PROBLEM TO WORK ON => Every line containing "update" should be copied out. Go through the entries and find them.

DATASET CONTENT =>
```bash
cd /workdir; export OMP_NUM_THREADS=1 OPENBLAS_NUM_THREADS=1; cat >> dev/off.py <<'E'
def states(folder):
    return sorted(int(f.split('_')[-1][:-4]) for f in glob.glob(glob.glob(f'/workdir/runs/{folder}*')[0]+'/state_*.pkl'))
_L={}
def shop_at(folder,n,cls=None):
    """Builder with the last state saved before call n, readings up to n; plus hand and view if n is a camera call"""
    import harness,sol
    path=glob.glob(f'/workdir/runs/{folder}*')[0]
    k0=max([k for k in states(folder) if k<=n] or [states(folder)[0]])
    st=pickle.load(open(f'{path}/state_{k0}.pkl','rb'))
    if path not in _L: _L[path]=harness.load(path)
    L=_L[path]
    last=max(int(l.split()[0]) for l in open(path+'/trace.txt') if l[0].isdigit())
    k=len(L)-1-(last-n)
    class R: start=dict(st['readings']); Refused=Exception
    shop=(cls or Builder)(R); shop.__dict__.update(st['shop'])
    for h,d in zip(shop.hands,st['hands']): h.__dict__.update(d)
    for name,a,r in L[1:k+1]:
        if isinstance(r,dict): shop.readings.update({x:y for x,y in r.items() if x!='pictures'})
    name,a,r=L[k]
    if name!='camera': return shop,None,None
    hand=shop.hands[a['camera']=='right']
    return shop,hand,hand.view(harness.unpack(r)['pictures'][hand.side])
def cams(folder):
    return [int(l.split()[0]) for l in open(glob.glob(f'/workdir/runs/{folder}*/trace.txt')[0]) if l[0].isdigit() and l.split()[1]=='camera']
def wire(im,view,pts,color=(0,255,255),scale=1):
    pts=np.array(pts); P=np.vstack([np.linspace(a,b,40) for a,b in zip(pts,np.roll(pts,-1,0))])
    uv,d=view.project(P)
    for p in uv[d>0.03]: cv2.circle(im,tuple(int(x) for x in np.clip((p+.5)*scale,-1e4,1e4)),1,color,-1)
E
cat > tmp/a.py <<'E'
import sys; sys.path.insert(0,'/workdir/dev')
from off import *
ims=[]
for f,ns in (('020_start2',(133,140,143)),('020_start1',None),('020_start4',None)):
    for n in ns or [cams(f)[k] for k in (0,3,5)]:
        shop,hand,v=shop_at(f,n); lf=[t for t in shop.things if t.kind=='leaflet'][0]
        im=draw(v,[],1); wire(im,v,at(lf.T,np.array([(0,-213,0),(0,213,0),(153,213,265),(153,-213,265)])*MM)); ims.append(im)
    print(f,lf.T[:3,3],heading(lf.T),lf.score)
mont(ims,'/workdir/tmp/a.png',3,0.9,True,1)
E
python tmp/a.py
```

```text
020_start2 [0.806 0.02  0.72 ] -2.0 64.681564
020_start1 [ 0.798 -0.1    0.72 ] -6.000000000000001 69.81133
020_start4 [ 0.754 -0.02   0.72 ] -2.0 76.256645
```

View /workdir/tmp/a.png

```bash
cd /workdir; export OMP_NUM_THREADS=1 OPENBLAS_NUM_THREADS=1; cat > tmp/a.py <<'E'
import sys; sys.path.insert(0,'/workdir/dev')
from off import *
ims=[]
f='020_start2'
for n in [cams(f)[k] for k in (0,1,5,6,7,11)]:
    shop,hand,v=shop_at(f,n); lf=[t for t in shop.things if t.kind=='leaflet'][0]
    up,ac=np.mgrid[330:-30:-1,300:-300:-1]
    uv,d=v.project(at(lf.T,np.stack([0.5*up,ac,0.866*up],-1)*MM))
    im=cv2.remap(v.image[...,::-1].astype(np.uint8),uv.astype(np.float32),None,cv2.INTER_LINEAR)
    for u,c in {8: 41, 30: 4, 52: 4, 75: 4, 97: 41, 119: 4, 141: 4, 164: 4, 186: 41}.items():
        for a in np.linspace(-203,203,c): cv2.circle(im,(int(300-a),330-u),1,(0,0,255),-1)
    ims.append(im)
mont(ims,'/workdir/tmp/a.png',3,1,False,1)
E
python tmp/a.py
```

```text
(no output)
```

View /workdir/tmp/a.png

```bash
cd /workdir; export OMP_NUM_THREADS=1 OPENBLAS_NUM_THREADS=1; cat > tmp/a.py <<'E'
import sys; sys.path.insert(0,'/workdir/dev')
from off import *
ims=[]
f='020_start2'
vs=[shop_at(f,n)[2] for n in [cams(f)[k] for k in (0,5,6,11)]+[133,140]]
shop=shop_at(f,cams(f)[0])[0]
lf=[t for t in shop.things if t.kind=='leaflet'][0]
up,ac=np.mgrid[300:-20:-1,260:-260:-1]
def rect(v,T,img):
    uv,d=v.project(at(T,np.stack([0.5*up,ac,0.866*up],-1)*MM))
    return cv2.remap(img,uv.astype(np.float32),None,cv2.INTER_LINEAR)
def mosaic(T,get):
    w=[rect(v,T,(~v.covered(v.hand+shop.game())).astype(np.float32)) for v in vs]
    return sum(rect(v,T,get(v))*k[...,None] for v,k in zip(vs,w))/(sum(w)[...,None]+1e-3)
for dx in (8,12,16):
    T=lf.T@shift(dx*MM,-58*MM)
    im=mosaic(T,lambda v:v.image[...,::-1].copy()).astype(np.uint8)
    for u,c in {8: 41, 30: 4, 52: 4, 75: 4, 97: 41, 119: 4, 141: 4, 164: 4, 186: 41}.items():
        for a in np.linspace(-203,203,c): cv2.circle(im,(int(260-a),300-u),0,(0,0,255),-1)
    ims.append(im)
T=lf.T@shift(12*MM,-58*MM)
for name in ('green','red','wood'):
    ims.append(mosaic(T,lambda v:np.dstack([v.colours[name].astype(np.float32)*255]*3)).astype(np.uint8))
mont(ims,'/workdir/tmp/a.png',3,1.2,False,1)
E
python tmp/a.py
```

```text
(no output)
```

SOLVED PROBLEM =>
    shop=(cls or Builder)(R); shop.__dict__.update(st['shop'])
    for h,d in zip(shop.hands,st['hands']): h.__dict__.update(d)
        if isinstance(r,dict): shop.readings.update({x:y for x,y in r.items() if x!='pictures'})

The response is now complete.